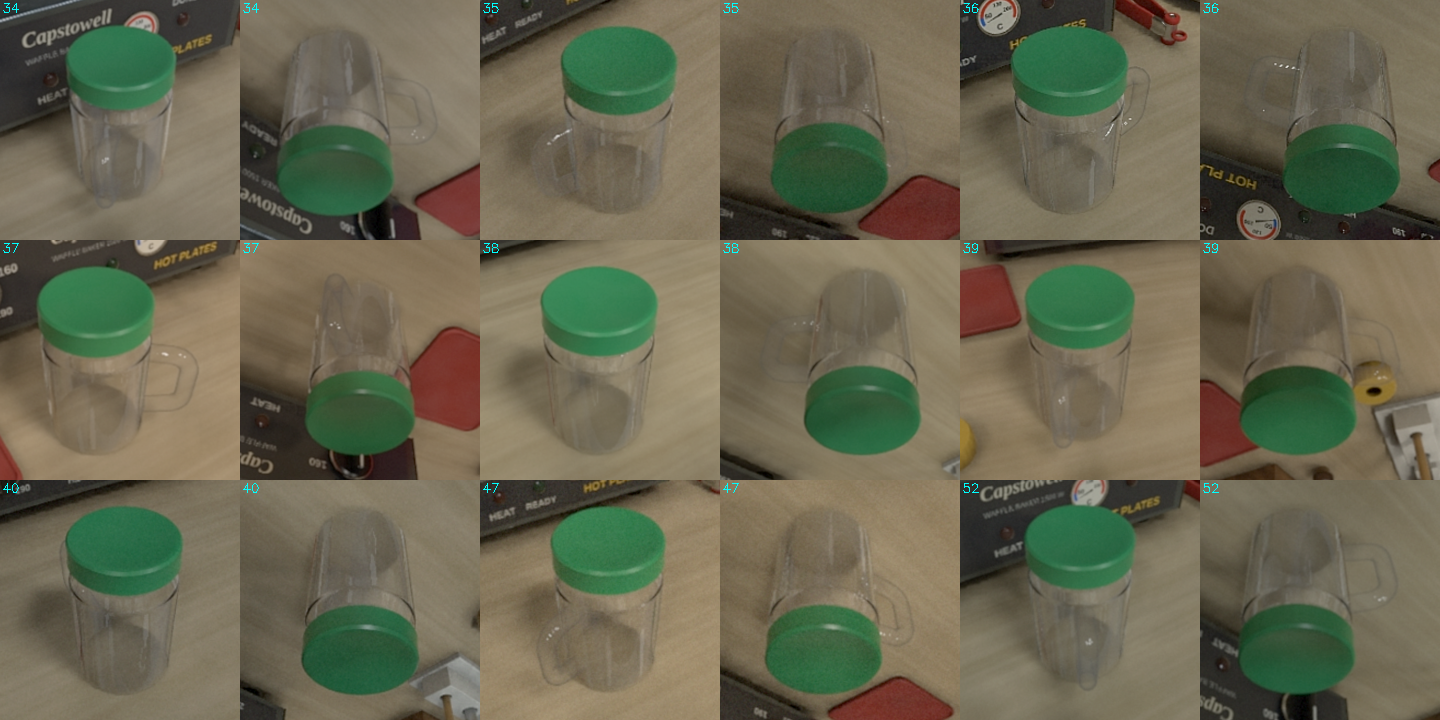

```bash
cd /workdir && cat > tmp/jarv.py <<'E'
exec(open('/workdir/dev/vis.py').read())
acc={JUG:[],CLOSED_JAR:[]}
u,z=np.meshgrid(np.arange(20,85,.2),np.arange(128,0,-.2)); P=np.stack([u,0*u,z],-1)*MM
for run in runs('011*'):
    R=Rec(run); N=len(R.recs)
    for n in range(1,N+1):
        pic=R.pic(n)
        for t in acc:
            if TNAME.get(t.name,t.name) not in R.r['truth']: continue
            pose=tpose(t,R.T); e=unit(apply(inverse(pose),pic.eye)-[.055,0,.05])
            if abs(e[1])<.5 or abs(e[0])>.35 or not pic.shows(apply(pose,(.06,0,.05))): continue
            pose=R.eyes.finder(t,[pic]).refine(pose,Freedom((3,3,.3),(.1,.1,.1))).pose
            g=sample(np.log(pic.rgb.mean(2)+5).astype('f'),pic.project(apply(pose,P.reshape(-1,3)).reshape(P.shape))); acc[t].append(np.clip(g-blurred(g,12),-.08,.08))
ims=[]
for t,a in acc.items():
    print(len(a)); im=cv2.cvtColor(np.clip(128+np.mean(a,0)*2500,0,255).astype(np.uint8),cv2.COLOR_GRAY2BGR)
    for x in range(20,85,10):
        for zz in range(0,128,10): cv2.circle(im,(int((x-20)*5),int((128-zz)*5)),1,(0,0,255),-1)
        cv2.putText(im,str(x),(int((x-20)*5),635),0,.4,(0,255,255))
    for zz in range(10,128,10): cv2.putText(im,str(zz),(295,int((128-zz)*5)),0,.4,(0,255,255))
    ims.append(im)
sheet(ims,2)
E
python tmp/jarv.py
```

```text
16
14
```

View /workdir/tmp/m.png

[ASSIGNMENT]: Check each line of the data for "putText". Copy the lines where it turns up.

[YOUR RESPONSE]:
        cv2.putText(im,str(x),(int((x-20)*5),635),0,.4,(0,255,255))
    for zz in range(10,128,10): cv2.putText(im,str(zz),(295,int((128-zz)*5)),0,.4,(0,255,255))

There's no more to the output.